PESCA. A Mazara del Vallo, un accordo tra Banco Alimentare, Guardia Costiera e Asl permette di recuperare parte del pesce sequestrato ai pescherecci (300 tonnellate all’anno) perché fuori misura, perché non può essere pescato in quella stagione, e anche parte del pesce che non si vende perché non ha mercato. «Tra maggio e dicembre siamo riusciti a recuperare 15 tonnellate di pesce in 4 porti siciliani – dice Andrea Giussani, presidente di Banco Alimentare – un risultato per nulla scontato perché non è stato facile individuare soggetti in grado di lavorare e distribuire il pesce con la giusta tempistica. Considerato l’alto valore nutritivo di un alimento come il pesce, ci sembra un risultato incoraggiante che contiamo di replicare altrove».

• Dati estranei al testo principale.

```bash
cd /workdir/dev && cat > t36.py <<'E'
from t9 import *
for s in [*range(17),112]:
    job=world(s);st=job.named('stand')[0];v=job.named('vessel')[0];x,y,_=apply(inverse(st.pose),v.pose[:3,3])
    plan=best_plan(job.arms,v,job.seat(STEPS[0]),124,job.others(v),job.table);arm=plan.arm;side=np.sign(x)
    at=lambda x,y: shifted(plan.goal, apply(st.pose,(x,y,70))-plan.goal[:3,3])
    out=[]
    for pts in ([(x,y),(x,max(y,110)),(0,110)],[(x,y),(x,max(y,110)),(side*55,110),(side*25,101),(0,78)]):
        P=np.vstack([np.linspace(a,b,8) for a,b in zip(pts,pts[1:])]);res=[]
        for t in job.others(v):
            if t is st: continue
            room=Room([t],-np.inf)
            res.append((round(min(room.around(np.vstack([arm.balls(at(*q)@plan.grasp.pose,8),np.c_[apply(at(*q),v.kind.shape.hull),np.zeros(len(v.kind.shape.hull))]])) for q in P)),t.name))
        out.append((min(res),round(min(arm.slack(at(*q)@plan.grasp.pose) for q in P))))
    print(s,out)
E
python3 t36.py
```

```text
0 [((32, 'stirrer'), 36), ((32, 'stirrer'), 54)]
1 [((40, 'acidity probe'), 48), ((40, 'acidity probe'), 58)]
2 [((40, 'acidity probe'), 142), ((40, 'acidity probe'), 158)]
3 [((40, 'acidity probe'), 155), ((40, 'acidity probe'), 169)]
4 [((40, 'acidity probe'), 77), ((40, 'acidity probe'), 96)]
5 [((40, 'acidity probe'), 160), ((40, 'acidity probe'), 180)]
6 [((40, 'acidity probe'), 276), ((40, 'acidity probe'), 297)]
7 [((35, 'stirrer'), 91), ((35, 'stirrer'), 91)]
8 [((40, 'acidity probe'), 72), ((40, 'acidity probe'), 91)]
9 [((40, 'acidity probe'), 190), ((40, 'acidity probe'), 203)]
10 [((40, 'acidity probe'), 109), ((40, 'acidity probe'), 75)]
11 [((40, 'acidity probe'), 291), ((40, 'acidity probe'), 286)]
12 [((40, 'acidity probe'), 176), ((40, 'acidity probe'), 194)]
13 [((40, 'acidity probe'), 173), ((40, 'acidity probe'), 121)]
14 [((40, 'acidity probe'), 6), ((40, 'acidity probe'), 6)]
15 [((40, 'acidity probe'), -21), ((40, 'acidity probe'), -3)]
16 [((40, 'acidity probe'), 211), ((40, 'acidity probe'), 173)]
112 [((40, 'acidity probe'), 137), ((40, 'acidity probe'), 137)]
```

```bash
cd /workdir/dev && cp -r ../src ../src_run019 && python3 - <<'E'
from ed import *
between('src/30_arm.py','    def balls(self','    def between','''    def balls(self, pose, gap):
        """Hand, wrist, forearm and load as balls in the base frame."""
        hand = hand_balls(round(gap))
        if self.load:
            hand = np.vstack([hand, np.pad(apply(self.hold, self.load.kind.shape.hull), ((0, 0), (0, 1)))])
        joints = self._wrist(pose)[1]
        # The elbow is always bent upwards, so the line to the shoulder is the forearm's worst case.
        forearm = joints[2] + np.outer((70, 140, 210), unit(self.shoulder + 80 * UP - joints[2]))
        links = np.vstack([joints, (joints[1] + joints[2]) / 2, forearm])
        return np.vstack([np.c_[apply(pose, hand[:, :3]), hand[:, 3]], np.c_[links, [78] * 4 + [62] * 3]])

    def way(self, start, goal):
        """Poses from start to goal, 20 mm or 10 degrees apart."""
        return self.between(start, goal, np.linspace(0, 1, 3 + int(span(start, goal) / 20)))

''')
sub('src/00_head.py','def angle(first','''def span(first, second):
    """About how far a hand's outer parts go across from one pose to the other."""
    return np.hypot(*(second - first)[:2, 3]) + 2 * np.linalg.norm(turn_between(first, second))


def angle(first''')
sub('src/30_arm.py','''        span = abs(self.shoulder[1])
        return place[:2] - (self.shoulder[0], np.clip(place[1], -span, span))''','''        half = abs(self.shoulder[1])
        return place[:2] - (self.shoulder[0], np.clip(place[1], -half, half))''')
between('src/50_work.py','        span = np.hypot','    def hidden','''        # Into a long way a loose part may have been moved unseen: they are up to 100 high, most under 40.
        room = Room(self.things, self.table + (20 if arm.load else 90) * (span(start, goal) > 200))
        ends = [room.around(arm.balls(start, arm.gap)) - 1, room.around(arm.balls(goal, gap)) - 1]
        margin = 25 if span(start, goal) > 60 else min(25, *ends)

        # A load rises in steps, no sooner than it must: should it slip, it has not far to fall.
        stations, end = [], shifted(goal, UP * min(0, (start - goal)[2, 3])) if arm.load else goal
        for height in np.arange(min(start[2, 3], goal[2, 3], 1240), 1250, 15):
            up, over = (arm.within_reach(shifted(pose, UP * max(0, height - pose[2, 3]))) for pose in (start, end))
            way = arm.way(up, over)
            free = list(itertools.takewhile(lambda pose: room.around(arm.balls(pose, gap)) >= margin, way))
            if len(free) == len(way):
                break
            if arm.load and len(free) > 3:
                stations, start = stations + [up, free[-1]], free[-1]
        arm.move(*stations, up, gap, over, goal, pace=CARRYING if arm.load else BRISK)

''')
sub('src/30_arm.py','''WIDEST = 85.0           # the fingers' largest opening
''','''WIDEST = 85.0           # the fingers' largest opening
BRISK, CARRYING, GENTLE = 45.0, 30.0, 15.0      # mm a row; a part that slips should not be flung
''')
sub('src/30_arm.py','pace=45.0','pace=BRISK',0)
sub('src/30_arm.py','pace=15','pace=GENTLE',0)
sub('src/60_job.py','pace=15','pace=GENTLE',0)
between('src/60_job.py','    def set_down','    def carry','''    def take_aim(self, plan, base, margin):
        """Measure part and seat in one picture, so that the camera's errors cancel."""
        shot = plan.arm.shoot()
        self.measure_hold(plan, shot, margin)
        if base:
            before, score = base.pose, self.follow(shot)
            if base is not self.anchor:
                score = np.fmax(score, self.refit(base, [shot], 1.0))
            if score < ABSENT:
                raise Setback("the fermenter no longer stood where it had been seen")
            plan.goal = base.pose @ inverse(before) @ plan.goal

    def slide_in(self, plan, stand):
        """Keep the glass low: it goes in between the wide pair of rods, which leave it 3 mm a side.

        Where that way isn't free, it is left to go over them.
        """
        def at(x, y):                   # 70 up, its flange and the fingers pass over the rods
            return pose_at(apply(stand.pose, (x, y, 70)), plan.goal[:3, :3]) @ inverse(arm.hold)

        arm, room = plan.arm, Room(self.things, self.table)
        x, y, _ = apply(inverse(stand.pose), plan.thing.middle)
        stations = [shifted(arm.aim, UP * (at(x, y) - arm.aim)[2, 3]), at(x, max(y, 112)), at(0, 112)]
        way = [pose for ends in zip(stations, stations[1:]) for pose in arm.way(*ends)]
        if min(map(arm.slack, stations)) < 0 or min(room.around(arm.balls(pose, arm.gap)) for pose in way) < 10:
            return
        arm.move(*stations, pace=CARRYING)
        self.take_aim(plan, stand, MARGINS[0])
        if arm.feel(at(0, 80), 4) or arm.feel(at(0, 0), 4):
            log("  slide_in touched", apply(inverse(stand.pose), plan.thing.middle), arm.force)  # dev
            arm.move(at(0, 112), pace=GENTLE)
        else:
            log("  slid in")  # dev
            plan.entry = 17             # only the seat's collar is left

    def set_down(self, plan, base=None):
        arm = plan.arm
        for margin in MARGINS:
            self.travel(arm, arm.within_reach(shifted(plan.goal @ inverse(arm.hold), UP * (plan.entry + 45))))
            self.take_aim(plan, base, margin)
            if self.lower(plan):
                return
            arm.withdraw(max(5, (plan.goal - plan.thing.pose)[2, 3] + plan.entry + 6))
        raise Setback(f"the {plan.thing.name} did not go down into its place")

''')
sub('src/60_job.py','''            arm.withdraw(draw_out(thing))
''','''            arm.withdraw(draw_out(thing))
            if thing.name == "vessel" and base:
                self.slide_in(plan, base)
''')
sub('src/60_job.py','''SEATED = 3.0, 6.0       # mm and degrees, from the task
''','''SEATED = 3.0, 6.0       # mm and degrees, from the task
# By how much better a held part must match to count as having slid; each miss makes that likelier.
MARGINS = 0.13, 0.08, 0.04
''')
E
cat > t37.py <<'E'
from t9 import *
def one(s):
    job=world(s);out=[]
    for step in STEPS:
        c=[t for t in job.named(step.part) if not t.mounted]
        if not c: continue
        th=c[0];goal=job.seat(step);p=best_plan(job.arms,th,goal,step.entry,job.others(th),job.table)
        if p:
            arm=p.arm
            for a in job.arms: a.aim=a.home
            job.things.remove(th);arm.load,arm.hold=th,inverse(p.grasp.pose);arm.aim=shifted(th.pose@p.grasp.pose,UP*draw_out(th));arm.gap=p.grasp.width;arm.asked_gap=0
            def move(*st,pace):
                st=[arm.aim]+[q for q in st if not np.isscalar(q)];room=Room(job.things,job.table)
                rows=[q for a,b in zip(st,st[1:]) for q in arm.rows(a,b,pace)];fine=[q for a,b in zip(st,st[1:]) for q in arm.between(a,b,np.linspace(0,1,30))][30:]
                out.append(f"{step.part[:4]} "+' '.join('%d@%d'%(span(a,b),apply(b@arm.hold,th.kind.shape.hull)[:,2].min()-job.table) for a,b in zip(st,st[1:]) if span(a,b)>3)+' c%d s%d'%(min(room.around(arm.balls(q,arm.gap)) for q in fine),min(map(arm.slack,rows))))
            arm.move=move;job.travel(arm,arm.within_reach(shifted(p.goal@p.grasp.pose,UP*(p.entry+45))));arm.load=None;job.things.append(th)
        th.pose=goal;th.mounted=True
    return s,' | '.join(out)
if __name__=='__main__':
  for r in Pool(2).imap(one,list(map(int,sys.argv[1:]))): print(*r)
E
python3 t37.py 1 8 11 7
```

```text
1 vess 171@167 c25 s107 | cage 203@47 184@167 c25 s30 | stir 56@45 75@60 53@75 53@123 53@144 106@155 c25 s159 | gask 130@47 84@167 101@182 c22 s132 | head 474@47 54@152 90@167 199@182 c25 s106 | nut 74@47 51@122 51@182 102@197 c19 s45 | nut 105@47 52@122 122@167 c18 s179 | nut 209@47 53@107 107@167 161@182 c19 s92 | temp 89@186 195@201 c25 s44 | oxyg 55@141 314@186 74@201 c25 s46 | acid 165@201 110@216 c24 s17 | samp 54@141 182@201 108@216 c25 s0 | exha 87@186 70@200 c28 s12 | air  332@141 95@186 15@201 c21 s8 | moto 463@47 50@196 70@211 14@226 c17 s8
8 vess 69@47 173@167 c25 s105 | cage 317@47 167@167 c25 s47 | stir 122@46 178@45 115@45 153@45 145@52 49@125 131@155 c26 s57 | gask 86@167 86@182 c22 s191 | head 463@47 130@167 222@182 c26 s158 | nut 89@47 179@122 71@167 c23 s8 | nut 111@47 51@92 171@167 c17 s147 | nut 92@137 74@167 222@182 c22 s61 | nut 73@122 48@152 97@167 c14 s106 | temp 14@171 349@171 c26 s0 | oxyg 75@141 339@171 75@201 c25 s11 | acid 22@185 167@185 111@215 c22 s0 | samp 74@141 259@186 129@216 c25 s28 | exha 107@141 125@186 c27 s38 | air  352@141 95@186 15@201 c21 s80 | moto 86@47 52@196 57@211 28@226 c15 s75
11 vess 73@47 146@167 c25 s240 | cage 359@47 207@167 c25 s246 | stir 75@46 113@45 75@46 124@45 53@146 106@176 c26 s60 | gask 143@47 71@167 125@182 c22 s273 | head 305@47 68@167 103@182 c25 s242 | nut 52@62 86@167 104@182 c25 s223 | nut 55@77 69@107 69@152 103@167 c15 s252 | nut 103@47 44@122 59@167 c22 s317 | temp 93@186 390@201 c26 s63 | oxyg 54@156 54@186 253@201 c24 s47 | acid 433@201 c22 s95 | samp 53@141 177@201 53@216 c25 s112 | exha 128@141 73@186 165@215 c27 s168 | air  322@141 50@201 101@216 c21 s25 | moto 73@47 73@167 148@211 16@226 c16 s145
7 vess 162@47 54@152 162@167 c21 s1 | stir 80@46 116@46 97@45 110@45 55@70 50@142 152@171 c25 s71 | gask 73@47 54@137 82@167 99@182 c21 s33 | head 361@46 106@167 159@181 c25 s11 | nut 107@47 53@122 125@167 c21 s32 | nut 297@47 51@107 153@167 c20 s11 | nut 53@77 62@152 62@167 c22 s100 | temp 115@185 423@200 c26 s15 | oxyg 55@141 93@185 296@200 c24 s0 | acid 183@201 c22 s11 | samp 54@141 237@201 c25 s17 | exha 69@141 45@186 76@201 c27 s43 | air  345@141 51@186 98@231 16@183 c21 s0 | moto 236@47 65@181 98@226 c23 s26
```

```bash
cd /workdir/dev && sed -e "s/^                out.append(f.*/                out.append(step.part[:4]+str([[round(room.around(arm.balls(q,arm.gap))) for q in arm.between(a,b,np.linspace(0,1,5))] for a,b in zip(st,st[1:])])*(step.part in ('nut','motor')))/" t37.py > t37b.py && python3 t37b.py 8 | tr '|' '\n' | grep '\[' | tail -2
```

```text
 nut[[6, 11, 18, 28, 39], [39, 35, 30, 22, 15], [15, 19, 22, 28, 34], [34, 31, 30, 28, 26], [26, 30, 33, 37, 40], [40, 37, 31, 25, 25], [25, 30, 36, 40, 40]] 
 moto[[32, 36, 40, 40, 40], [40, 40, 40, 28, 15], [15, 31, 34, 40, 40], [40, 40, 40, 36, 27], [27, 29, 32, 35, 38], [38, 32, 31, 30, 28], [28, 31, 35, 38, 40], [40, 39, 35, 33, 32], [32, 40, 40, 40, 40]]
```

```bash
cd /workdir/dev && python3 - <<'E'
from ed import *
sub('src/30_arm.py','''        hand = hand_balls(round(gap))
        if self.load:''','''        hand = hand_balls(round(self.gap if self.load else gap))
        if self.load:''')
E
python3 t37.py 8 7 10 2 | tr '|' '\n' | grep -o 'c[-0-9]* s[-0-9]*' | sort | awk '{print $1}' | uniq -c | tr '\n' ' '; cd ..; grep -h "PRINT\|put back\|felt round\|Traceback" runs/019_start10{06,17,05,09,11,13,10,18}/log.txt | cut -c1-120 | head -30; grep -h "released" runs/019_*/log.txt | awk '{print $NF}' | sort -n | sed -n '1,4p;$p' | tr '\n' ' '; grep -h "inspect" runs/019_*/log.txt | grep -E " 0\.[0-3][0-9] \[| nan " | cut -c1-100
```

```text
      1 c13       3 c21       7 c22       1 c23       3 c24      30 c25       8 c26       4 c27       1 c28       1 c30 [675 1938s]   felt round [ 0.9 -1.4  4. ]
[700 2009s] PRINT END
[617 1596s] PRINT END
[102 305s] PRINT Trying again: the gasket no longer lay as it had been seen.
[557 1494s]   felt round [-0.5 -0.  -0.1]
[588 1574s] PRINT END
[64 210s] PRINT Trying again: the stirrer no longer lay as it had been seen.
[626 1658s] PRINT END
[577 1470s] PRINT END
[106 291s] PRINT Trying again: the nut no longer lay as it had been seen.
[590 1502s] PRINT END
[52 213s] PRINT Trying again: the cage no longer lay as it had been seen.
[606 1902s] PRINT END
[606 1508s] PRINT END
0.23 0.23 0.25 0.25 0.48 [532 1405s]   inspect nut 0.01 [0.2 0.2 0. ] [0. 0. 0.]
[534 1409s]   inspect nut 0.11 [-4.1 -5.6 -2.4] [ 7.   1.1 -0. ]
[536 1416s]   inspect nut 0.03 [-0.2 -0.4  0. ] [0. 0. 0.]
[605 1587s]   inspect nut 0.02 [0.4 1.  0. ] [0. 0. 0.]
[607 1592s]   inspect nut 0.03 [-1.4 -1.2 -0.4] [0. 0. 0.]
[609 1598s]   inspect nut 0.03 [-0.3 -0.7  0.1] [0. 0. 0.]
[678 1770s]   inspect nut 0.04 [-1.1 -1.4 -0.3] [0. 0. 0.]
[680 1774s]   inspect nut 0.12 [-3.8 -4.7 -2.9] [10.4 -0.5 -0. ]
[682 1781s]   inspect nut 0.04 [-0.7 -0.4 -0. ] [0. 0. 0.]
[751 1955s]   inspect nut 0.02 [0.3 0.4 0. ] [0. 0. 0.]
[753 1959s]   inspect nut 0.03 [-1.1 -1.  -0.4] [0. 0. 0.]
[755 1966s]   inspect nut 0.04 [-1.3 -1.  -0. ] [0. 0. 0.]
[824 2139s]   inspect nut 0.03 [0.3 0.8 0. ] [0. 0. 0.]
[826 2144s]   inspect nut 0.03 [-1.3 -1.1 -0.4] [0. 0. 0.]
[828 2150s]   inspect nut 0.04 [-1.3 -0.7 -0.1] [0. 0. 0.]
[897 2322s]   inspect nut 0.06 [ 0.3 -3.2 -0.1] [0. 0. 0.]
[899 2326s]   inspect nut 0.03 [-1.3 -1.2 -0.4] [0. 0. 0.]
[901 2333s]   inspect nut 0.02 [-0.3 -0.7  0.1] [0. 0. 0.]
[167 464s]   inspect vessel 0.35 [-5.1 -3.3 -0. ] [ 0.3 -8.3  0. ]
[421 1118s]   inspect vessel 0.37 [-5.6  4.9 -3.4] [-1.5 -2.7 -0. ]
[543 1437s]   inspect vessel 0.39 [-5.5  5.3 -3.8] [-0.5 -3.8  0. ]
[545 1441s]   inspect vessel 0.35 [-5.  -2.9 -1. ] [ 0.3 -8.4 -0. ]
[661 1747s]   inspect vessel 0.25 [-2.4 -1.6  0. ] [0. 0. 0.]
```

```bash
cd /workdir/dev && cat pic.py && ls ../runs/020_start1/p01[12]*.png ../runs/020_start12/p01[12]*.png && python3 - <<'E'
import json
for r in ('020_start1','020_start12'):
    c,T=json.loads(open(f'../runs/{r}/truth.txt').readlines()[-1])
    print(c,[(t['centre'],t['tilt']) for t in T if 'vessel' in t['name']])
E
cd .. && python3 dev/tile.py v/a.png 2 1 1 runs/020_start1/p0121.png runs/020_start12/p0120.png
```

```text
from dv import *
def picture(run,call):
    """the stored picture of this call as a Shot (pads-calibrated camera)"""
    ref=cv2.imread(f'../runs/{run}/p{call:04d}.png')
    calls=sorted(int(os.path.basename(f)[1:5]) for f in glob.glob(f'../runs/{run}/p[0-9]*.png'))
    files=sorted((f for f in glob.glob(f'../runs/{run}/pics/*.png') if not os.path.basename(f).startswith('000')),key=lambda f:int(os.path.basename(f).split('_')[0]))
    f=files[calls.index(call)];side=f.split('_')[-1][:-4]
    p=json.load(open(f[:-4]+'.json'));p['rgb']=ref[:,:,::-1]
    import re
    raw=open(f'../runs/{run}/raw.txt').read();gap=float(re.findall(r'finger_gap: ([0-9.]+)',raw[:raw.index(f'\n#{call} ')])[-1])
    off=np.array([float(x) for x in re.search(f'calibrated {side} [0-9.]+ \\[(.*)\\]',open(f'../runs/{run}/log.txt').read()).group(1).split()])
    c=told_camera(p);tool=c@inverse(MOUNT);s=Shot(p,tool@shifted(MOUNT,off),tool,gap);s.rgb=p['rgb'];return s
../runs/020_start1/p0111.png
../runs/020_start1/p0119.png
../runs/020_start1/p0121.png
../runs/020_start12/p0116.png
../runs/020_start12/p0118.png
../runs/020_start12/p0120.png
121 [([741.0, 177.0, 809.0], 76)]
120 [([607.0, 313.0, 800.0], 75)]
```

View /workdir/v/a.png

INDUSTRIA ALIMENTARE. L’industria alimentare è il settore più virtuoso della catena alimentare quanto a sprechi di cibo, che sono dell’ordine del 3% del totale degli sprechi, secondo Federalimentare, mentre solo il 55,3% delle eccedenze viene recuperato. Tra le best practise monitorate dell’Osservatorio Food Sustainability del Politecnico di Milano c’è un progetto di Bolton Food con Banco Alimentare della Lombardia mirato a recuperare gli sfridi di lavorazione delle verdure che vengono insacchettate in pacchetti misti di alimenti e quindi distribuite attraverso i volontari del Banco. «Il recupero degli scarti delle verdure è possibile grazie a un’azione di formazione dei dipendenti – ci spiega la prof. Giulia Bartezzaghi, che coordina l’Osservatorio – da un’analisi di questo caso specifico sappiamo che il valore della merce recuperata è 3 volte il costo del processo. L’azienda inoltre risparmia sullo smaltimento».

COMMERCIO. Le eccedenze nel settore del commercio cominciano a formarsi nei mercati generali: tanto per avere un’idea, nel Caab di Bologna, pioniere del recupero in Italia (è qui che è nato il Last Minute Market), ogni anno vengono recuperate 500 tonnellate di frutta e verdura, più di 1,5 tonnellate per giorno lavorativo, per qualche motivo non buona per il mercato ma abbastanza buona per chi ne ha bisogno. A Milano dal mercato generale della Sogemi (il più grande d’Italia) ogni giorno dai 20 ai 30 pancali di merce fresca finiscono al magazzino del Banco Alimentare di Muggiò per essere distribuiti a onlus. Al mercato ortofrutticolo di Roma, Frutta che frutta è un progetto pilota per trasferire l’invenduto e trasformarlo in succhi in un laboratorio posto all’interno del mercato stesso.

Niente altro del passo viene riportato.